With this in mind, for anybody in the process of trying to differentiate or evaluate new programmatic buy-side partners, I would recommend asking questions in the following areas:

  • How much funding do they have? If still private, can they support your business as you scale? Securing series B or C funding is getting increasingly difficult for ‘me to’ vendors.
  • Have they built their own technology? If not, what third parties are powering their back end? As discussed above, if they are using the right guys, they will be happy to tell you.
  • Ask to see a product road map and get a better understanding of where their engineering and product teams are based. Do they have a clear path to handle GDPR and build features to support cross-device targeting, etc.?
  • Ask where their inventory is coming from and request a list of SSPs and Exchanges they are connected to.
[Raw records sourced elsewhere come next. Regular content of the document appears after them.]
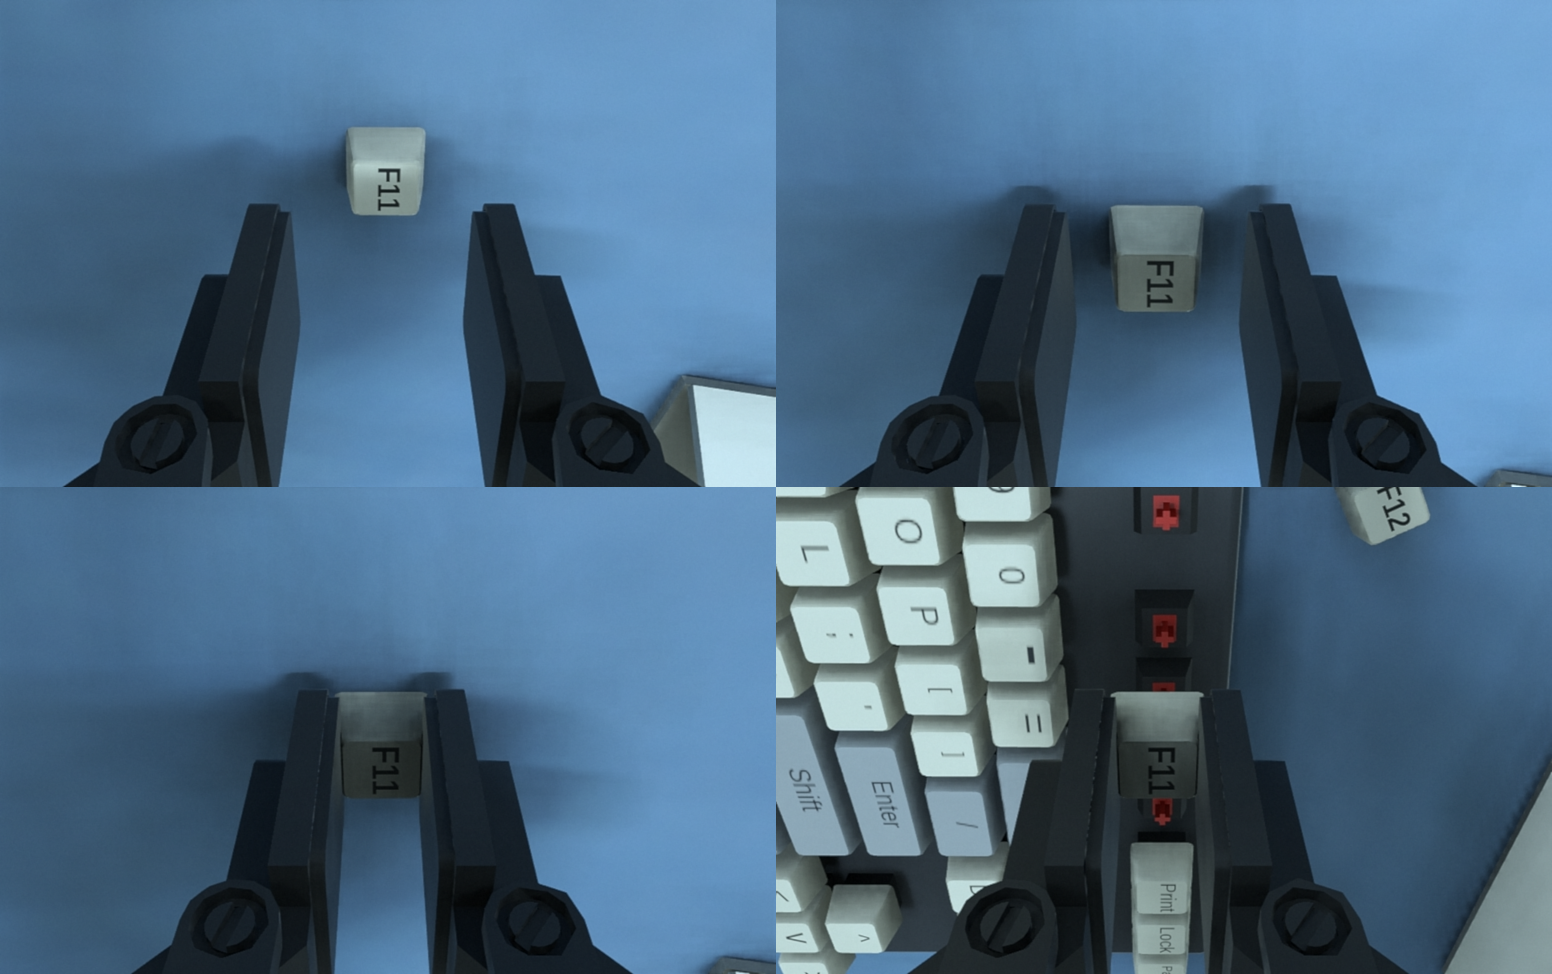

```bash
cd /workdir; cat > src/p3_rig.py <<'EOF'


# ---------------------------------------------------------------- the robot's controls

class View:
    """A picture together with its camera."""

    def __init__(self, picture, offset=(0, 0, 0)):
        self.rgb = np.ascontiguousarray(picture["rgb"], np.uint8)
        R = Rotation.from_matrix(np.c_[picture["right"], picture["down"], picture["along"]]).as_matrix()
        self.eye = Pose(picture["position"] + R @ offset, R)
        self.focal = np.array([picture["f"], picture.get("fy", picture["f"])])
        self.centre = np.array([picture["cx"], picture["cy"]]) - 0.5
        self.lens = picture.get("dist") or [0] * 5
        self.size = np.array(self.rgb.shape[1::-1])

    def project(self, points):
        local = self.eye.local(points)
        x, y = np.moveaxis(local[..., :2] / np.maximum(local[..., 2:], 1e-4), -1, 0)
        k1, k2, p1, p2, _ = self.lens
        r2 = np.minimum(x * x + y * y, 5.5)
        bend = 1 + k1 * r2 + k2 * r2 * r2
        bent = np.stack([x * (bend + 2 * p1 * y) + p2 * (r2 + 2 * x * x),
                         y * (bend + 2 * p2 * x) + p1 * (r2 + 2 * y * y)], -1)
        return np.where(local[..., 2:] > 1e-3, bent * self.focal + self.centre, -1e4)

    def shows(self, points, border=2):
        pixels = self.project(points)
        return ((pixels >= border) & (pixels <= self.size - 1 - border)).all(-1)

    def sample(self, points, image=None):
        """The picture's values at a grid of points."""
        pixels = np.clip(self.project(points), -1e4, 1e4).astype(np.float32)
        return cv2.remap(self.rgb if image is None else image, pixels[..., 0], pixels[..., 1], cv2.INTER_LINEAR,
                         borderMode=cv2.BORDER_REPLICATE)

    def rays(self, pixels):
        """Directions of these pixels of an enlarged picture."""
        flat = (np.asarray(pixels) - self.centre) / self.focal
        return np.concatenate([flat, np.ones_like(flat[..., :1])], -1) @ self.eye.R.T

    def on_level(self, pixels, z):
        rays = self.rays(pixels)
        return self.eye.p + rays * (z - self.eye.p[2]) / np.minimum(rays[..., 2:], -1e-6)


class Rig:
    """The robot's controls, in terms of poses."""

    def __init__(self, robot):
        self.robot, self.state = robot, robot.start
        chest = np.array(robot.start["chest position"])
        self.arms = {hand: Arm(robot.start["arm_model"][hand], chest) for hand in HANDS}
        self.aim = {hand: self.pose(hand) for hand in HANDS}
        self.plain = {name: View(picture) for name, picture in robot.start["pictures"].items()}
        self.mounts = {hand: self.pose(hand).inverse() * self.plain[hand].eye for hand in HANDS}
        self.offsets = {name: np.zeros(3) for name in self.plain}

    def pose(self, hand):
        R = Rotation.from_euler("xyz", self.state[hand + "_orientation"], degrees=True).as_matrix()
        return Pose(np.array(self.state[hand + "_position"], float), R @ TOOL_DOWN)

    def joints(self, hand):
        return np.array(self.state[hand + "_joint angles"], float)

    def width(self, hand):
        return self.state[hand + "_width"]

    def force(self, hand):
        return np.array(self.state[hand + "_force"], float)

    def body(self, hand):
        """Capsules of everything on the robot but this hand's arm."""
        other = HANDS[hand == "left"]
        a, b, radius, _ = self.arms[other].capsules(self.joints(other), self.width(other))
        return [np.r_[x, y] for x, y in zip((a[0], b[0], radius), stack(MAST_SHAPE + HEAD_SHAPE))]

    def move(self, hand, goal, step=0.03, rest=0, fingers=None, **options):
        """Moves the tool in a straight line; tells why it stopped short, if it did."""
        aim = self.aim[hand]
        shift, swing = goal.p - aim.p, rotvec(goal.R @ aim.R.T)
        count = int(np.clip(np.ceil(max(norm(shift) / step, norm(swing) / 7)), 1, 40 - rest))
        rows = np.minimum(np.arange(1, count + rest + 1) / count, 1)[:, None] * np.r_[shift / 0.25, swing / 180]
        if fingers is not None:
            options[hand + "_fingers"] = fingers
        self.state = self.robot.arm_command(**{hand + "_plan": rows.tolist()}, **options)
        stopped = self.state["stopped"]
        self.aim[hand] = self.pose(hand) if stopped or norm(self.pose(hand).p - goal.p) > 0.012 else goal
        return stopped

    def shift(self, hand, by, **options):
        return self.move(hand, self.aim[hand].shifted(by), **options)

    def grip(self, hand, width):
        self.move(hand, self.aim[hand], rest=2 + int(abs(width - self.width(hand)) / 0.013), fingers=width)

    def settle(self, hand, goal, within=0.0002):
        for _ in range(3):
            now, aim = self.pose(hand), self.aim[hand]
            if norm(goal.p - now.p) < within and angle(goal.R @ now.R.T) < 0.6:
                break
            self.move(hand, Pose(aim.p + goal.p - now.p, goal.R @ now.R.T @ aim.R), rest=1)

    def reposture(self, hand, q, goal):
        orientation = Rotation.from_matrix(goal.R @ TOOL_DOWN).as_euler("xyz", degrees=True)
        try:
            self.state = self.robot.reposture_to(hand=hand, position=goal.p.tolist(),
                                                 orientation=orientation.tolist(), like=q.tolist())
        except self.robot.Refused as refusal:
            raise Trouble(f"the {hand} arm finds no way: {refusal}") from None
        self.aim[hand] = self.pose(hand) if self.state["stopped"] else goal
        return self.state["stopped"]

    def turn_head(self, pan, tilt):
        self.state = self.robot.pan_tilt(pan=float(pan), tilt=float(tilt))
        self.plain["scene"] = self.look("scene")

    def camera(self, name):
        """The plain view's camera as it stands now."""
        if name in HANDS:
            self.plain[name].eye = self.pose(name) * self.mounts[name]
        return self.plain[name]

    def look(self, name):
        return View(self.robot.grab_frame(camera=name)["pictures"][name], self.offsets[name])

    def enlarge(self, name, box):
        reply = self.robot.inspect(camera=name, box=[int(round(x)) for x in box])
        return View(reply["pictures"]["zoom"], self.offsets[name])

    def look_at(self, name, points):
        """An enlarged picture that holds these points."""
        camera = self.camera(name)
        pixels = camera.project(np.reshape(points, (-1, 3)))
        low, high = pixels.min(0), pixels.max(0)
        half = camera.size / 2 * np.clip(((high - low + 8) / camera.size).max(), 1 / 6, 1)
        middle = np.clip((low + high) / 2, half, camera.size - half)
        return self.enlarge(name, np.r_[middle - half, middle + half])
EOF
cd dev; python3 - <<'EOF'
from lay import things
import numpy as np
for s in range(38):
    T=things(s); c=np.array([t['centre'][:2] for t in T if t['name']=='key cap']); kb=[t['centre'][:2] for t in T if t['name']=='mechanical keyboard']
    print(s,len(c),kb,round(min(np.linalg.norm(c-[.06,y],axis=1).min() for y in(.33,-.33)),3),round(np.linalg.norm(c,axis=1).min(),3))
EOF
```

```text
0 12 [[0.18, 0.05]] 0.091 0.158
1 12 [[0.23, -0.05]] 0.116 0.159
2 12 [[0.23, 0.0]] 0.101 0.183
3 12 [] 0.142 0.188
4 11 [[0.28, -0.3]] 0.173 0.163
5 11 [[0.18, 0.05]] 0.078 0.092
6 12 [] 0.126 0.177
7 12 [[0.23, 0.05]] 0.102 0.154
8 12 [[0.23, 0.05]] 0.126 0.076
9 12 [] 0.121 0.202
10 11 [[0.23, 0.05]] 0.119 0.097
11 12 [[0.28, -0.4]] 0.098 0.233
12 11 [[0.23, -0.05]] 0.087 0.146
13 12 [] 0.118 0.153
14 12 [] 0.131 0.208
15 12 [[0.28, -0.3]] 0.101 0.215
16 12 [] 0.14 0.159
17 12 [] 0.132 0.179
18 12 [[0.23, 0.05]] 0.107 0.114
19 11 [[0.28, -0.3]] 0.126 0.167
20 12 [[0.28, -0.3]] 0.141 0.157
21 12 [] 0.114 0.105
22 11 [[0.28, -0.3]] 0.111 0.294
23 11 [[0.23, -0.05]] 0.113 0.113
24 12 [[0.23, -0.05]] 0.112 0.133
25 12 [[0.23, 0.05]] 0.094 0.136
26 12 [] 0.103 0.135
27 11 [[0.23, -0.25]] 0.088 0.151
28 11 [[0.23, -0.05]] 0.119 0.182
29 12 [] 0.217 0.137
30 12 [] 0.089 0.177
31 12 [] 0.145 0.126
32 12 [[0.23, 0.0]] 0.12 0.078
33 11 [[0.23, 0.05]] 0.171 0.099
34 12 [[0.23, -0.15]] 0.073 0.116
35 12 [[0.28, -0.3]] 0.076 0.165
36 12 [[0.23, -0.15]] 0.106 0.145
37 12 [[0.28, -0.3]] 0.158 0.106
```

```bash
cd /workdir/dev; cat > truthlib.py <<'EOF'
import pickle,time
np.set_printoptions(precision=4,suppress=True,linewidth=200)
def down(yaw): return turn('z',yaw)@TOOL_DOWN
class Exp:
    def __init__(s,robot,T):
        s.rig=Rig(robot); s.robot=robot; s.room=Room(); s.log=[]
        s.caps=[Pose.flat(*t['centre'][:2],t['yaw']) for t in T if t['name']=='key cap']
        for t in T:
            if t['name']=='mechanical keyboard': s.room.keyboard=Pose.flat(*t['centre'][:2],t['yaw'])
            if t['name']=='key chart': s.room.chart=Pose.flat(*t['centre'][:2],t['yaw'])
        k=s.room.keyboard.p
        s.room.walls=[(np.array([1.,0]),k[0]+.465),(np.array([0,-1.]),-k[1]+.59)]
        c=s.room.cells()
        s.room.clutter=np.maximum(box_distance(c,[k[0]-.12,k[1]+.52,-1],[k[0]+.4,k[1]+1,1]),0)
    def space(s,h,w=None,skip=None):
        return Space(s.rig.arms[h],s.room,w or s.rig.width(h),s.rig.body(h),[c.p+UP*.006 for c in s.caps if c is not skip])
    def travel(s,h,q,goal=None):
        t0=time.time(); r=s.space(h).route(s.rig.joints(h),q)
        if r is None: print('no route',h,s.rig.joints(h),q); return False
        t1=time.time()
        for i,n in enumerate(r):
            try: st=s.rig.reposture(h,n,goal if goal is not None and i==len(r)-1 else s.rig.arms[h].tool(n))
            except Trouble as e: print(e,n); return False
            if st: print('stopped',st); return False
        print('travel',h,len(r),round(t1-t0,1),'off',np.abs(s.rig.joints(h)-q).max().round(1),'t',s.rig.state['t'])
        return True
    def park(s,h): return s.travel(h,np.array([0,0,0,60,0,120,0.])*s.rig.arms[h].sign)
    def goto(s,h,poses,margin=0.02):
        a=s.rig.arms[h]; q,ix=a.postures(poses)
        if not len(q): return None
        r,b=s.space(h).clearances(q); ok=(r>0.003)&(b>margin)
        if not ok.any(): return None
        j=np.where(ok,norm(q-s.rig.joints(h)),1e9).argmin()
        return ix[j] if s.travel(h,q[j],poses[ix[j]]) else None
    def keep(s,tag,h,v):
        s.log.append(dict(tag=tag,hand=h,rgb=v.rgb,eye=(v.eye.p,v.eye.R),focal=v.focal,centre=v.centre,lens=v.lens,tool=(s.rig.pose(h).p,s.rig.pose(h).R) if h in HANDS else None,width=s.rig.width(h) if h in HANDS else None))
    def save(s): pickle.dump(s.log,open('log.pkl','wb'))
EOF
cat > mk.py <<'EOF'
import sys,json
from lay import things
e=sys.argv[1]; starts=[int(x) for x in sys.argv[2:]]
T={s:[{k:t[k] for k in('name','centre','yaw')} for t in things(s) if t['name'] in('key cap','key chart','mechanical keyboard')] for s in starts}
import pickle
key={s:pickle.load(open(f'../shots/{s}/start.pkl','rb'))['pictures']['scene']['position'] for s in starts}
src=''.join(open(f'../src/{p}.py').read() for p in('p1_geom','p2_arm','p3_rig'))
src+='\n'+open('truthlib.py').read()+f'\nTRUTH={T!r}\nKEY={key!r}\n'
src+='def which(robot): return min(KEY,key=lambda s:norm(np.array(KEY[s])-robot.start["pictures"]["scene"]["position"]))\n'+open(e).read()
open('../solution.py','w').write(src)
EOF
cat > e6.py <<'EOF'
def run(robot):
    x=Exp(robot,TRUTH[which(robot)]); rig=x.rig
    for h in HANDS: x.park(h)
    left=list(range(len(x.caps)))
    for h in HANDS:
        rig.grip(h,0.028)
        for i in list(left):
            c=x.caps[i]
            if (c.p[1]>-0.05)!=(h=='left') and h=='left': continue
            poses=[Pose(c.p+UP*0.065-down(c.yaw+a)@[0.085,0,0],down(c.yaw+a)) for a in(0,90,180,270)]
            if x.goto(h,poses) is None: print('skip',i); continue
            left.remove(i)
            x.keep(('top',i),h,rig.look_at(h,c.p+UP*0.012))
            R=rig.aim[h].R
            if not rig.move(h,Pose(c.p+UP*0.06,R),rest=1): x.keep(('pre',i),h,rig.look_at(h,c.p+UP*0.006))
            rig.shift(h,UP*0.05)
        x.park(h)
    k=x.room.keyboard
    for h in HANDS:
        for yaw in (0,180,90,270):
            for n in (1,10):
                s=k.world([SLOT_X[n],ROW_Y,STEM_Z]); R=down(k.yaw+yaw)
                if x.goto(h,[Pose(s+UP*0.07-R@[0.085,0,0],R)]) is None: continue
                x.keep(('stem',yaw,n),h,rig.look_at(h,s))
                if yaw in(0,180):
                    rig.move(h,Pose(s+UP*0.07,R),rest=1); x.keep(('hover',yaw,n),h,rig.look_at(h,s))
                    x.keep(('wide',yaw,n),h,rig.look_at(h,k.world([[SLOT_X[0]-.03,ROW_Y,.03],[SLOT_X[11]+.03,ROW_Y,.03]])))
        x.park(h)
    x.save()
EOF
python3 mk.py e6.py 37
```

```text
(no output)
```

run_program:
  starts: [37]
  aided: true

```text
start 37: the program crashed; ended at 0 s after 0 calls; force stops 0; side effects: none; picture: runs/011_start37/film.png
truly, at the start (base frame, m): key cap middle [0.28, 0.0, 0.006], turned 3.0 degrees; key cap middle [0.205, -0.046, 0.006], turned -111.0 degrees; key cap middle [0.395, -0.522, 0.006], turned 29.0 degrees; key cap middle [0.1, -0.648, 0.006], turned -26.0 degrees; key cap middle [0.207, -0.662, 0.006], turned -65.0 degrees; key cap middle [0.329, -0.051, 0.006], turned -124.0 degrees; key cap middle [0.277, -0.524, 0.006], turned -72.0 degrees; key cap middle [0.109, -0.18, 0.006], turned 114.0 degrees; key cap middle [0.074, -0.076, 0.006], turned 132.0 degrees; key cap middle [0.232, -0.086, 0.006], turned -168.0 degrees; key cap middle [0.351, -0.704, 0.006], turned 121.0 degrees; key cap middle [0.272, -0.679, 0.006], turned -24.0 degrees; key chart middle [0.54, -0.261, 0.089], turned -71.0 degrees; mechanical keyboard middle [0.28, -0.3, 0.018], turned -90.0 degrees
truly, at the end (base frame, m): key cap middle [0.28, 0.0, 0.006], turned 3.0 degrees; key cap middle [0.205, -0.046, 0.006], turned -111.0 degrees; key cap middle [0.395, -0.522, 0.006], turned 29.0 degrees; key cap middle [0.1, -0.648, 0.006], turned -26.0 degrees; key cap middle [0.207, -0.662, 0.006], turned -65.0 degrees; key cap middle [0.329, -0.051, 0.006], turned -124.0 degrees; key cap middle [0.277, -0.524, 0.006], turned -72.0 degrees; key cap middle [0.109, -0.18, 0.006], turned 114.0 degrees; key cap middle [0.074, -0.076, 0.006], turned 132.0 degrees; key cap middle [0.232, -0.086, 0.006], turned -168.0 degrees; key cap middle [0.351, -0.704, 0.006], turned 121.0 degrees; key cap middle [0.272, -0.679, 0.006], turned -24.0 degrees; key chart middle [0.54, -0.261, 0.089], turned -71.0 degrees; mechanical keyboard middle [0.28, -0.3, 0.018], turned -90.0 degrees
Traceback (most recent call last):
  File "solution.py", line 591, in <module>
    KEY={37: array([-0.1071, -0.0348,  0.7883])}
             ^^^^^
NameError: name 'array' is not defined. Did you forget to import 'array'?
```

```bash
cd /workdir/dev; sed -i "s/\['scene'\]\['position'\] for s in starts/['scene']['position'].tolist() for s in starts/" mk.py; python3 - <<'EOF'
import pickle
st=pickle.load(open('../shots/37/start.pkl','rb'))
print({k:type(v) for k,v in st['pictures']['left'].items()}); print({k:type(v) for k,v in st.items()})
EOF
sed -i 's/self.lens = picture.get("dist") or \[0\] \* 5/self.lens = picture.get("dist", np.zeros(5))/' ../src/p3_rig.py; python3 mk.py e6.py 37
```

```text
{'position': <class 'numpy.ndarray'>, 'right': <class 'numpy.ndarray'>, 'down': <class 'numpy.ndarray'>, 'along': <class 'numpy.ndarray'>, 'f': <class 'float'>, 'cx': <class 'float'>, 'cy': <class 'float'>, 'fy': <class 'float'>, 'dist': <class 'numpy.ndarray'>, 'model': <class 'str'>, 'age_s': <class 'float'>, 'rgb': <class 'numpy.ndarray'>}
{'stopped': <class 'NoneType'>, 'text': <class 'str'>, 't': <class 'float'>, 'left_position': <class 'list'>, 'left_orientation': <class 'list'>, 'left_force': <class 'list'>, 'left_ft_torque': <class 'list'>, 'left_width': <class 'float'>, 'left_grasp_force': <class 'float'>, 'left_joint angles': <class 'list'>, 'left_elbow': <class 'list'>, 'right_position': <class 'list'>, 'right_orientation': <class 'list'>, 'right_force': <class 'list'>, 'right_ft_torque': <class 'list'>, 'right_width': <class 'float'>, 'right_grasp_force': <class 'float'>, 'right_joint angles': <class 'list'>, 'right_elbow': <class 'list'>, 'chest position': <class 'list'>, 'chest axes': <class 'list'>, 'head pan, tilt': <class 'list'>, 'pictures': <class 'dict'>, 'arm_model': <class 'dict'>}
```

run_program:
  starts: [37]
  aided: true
Feel free to reach out to SSPs for vendor feedback too; most will be happy to let you know if a connected DSP is working with them rather than just listing their logo on PPT to secure demand.
  • Understand their fee structure. How does it work and what levels of transparency are provided?
  • Ask to visit their local office and meet with the product and engineering teams. Not the polished commercial guys, but the teams that can tell you why their platform can deliver tangible ROI via the application of data and technology. Remember our ingredients analogy: what are their ingredients?)

It could be a good idea as an industry to open source a buy- and sell-side RFP template. Enabling agencies and publisher to really get under the skin of the correct questions to be asking. There are no precedents for today’s data driven scenarios we are planning for, so collaboration and knowledge sharing are a must in order to smoke out the bad actors and to navigate programmatic away from the negative headlines it is currently generating.

To summarise, we know there are a lot of VC-backed, privately-owned buy-side ad tech vendors in market that at times can struggle to differentiate themselves. We know that agencies are under immense pressure around pricing, and opting for the cheapest ad tech vendor (managed or via SaaS) is not always the best approach.

Yesteryear, pricing could be driven down when dealing with a publisher or media owner directly as the quality of the print or TV ad would not be compromised. However, with programmatic technology you do often get what you pay for and with increased scrutiny around inventory quality and margin transparency, it is wise to select a buy-side partner based upon their ability to differentiate and offer a long-term partnership that enables them to make money so they can continue to build products and features that meet the agencies and their advertisers’ requirements.